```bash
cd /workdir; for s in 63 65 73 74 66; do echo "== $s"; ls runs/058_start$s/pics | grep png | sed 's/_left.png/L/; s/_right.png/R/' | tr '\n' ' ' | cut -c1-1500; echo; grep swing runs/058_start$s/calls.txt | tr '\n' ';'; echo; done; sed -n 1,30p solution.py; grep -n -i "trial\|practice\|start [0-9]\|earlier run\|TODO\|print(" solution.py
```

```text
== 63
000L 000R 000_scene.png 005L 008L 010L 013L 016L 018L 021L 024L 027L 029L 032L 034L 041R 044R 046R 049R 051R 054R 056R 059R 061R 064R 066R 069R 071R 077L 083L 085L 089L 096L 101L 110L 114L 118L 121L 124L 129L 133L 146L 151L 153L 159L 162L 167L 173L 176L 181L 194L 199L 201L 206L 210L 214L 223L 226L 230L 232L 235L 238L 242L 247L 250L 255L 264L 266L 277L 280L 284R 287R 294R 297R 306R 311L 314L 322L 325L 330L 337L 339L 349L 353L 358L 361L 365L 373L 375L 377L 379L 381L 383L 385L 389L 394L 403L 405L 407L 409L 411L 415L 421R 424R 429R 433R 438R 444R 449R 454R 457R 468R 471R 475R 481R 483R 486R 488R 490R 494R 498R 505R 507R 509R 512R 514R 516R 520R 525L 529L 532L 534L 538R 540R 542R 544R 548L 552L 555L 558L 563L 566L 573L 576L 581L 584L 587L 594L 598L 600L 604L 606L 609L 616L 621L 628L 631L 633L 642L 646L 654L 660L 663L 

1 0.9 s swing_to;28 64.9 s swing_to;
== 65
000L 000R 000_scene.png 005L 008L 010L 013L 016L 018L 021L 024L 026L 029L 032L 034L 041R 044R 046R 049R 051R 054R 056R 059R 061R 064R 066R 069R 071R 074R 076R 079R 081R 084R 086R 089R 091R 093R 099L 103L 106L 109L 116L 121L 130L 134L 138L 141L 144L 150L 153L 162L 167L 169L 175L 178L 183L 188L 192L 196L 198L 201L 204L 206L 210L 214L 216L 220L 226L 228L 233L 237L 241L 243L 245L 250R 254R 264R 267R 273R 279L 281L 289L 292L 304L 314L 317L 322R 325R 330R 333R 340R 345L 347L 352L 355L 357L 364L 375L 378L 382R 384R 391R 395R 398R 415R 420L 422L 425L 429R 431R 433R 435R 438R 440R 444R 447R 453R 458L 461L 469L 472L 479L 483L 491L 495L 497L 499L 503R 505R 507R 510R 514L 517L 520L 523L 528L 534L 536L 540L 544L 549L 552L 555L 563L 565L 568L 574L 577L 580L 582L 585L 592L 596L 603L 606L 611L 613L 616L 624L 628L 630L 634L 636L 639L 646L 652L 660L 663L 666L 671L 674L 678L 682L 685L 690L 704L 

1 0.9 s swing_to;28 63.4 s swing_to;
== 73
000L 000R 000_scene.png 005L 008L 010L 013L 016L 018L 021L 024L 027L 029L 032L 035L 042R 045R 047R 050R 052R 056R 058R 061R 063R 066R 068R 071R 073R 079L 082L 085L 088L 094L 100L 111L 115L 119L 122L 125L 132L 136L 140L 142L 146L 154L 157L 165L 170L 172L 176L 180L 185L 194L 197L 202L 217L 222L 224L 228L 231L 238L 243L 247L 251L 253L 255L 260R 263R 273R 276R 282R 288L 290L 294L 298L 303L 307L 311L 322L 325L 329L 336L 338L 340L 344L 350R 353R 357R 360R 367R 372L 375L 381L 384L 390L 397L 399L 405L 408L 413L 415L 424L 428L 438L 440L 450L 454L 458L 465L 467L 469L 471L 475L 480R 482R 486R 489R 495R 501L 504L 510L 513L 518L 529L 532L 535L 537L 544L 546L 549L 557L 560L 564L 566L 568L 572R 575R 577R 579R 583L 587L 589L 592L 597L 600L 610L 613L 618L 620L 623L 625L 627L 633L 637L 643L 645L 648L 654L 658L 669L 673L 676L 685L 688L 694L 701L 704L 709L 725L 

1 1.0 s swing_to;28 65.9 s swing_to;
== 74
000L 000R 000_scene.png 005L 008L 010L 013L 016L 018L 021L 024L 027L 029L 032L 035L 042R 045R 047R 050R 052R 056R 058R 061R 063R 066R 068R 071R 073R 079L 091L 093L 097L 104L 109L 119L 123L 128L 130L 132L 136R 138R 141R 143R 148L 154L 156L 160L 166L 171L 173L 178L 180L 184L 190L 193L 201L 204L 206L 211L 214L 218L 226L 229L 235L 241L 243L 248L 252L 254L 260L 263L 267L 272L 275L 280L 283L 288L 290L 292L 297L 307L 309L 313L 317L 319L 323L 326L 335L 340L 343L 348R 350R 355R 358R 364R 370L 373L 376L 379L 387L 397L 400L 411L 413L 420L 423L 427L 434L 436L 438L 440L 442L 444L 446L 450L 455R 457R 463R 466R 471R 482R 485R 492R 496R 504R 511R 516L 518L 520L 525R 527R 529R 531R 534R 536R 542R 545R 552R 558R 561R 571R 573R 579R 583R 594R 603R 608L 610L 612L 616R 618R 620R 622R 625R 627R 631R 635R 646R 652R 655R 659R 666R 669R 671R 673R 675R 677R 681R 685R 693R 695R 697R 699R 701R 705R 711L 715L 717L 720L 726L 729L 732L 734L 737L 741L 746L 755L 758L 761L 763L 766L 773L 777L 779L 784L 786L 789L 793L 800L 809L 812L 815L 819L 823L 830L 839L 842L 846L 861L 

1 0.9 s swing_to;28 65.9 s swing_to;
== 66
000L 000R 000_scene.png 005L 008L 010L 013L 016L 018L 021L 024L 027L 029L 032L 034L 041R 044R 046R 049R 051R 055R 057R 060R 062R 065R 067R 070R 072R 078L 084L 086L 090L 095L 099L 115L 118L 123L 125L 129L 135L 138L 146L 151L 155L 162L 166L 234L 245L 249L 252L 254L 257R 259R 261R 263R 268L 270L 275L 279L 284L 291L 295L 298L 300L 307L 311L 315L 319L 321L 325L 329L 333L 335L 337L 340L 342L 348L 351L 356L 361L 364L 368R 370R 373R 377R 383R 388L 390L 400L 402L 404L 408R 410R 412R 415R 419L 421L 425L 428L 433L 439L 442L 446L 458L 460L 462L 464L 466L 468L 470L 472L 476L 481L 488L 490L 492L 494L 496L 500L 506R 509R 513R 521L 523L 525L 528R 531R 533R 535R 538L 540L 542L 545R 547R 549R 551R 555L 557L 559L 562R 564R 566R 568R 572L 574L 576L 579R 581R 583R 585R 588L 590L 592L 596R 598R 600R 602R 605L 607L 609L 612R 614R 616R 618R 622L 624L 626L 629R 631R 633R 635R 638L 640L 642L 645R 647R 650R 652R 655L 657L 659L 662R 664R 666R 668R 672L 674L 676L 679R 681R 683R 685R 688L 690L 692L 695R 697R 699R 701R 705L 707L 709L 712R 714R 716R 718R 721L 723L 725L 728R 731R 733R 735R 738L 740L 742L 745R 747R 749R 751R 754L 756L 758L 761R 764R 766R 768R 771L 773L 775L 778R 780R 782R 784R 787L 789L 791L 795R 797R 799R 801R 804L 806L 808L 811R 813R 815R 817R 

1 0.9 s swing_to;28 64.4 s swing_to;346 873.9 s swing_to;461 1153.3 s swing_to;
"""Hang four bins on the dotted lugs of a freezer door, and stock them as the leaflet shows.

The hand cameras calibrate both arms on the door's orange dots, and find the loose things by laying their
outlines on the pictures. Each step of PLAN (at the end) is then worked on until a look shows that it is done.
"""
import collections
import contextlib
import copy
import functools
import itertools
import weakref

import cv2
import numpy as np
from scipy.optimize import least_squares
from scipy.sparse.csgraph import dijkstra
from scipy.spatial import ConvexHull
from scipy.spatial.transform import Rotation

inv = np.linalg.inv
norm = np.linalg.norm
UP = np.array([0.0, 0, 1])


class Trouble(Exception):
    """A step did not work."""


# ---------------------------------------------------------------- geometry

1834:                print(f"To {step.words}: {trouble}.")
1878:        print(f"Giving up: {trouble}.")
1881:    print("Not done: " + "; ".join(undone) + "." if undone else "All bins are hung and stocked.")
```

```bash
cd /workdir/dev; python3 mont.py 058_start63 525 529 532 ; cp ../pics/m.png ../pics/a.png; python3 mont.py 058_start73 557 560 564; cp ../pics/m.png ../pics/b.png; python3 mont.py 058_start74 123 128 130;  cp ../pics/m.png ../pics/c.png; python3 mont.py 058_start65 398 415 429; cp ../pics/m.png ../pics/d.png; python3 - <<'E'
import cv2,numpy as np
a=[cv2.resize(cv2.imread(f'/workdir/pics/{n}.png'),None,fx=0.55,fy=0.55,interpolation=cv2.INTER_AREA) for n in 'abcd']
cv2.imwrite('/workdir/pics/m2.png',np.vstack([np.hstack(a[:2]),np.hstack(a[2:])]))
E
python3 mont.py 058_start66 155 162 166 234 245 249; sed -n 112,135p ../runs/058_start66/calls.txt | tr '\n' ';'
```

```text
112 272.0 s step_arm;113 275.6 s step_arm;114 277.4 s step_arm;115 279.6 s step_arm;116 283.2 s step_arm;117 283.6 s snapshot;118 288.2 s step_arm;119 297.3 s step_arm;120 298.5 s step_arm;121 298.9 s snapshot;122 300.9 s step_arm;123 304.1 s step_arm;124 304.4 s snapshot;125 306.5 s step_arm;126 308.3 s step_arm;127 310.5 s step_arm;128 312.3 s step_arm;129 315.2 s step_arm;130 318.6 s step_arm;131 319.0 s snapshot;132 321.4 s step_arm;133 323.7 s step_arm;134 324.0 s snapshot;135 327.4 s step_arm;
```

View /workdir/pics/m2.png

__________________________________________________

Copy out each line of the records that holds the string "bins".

"""Hang four bins on the dotted lugs of a freezer door, and stock them as the leaflet shows.
1881:    print("Not done: " + "; ".join(undone) + "." if undone else "All bins are hung and stocked.")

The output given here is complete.